Simple tools to implement composition and concrete subtyping patterns in Julia.

Build Status

Warning

The ReusePatterns.jl package provides an implementation for the concepts described below, namely method forwarding and concrete subtyping, to pursue code reusing in the Julia language. However the approaches suggested here are essentially workarounds, i.e. they work perfectly in most cases, but may not work as expected in some corner case. A more fundamental tool, possibly built-in into the language, is required to solve the problem in all cases (a recent discussion is available here, see also the links at the end of this page).

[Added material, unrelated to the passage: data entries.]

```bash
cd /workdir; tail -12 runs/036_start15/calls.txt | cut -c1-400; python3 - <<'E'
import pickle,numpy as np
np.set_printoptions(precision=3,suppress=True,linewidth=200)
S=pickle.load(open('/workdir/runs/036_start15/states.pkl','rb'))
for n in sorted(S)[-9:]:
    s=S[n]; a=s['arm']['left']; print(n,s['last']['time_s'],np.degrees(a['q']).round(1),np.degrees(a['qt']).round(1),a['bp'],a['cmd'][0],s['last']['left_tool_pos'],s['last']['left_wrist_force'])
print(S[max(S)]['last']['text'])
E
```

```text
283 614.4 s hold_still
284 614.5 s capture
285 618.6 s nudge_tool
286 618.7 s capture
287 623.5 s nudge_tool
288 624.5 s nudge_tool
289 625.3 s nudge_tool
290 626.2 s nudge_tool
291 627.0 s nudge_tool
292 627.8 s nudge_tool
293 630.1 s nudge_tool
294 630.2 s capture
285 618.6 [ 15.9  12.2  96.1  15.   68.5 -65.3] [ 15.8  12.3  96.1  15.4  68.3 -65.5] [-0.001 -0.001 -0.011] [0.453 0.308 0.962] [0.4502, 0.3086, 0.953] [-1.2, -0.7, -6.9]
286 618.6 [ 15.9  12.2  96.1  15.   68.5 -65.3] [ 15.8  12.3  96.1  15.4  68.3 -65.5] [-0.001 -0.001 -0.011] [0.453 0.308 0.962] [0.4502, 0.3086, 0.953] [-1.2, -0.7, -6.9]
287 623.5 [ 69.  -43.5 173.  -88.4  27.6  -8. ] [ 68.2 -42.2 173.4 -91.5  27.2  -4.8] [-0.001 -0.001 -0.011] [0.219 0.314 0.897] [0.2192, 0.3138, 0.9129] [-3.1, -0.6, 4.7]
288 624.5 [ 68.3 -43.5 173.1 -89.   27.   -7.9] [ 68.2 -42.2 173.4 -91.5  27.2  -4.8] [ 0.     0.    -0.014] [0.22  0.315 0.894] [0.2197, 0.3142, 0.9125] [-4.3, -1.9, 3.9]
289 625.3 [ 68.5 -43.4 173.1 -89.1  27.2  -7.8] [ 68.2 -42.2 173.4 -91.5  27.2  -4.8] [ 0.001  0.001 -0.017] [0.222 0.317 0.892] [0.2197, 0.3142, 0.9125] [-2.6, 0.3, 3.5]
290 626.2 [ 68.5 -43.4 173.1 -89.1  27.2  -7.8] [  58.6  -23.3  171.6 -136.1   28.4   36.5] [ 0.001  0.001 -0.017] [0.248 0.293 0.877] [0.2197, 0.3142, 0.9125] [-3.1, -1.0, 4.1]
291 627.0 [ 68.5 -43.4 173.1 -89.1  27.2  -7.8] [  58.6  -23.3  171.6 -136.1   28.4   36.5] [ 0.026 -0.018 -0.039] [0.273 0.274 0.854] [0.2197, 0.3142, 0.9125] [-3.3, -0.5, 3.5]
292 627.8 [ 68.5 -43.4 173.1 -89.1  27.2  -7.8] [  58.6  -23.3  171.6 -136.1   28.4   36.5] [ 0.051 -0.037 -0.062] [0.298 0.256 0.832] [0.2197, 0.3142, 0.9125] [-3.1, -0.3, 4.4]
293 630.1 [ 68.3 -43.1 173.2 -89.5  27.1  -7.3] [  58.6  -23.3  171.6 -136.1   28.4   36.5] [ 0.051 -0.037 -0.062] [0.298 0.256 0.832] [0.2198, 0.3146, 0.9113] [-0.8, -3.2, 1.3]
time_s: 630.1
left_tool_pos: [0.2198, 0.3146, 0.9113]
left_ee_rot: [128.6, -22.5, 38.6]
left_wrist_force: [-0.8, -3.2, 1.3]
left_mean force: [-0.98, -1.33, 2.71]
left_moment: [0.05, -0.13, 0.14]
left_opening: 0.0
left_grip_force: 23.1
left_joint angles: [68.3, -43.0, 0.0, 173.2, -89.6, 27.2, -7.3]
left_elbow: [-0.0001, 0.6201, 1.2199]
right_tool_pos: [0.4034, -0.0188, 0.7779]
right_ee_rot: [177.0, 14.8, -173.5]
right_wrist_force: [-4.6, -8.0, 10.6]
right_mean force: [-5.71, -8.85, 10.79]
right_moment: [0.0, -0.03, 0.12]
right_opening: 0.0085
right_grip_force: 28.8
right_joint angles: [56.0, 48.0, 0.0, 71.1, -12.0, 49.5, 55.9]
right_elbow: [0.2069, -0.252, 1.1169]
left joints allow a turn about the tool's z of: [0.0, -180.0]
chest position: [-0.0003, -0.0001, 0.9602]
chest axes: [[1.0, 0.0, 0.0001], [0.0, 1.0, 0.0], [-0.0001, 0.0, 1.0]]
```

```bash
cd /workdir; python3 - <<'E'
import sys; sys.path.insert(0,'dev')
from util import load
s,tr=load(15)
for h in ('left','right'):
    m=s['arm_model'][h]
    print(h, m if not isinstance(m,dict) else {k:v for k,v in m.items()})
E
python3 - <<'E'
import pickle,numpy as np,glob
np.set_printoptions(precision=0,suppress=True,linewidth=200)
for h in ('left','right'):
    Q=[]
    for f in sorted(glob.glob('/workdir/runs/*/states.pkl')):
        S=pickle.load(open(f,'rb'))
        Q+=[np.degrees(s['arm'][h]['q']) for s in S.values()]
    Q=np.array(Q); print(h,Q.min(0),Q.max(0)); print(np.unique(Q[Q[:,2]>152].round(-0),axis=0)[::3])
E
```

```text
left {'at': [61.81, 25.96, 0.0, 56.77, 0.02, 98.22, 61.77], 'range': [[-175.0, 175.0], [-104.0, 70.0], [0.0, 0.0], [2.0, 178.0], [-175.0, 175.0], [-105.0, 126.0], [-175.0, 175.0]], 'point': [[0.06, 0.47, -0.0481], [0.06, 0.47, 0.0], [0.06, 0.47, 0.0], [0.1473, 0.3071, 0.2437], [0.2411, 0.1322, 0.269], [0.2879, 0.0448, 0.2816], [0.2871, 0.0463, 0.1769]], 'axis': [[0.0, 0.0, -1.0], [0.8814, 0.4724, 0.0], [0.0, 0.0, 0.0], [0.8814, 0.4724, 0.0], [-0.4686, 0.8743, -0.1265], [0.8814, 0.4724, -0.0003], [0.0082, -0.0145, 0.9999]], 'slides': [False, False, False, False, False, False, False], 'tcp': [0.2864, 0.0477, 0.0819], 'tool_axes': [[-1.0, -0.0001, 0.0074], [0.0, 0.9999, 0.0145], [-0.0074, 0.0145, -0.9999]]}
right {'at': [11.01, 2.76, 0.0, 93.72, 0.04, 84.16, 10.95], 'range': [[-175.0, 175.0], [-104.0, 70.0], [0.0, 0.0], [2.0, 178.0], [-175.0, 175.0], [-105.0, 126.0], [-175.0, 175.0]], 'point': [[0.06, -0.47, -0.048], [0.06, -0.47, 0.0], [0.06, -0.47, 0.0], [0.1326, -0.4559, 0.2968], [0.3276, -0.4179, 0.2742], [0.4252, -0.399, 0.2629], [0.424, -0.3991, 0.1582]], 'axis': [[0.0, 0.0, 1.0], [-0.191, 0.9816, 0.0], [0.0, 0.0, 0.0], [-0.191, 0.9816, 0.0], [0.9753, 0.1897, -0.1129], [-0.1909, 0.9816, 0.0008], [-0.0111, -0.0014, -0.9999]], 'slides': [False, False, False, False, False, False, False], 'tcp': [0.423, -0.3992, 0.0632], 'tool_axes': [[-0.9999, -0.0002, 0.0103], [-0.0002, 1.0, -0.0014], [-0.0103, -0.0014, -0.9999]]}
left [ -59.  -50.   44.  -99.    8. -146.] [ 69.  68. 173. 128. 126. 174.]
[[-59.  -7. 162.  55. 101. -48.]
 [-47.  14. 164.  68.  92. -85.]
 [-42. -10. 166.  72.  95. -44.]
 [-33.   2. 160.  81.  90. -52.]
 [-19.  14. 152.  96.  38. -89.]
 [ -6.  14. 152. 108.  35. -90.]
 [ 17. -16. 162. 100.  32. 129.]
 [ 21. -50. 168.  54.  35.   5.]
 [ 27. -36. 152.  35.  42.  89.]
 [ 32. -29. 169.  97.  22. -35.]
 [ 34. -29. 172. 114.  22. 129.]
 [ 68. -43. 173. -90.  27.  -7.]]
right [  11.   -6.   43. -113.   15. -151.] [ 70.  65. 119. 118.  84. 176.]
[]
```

As a consequence, this package is no longer actively maintained, and will be updated only occasionally.

Use it at your own risk!


Assume an author A (say, Alice) wrote a very powerful Julia code, extensively used by user C (say, Charlie). The best code reusing practice in this "two actors" scenario is the package deployment, thoroughly discussed in the Julia manual. Now assume a third person B (say, Bob) slips between Alice and Charlie: he wish to reuse Alice's code to provide more complex/extended functionalities to Charlie. Most likely Bob will need a more sophisticated reuse pattern...

This package provides a few tools to facilitate Bob's work in reusing Alice's code, by mean of two of the most common reuse patterns: composition and subtyping (implementation inheritance is not supported in Julia), and check which one provides the best solution. Also, it aims to relieve Charlie from dealing with the underlying details, and seamlessly use the new functionalities introduced by Bob.

The motivation to develop this package stems from the following posts on the Discourse:

but several other topics apply as well (see list in the Links section below).

Installation

Latest version of ReusePatterns.jl is 0.3.1, which you may install with:

] add ReusePatterns

Composition

With composition we wrap an Alice's object into a structure implemented by Bob, and let Charlie use the latter without even knowing if it actually is the original Alice's object, or the wrapped one by Bob.

We pursue this goal by automatically forwarding all methods calls from Bob's structure to the appropriate Alice's object.

Example:

Alice implemented a code to keep track of all her books, but forgot to add room for the number of pages and the issue year of each book. Bob wishes to add these informations, and to provide the final functionalities to Charlie:

# #####  Alice's code  #####
julia> struct Book
      title::String
      author::String
  end
julia> Base.show(io::IO, b::Book) = println(io, "$(b.title) (by $(b.author))")
julia> Base.print(b::Book) = println("In a hole in the ground there lived a hobbit...")
julia> author(b::Book) = b.author

# #####  Bob's code  #####
julia> using ReusePatterns
julia> struct PaperBook
    b::Book
    number_of_pages::Int
end
julia> @forward((PaperBook, :b), Book)
julia> pages(book::PaperBook) = book.number_of_pages

julia> struct Edition
    b::PaperBook
    year::Int
end
julia> @forward((Edition, :b), PaperBook)
julia> year(book::Edition) = book.year

# #####  Charlie's code  #####
julia> book = Edition(PaperBook(Book("The Hobbit", "J.R.R. Tolkien"), 374), 2013)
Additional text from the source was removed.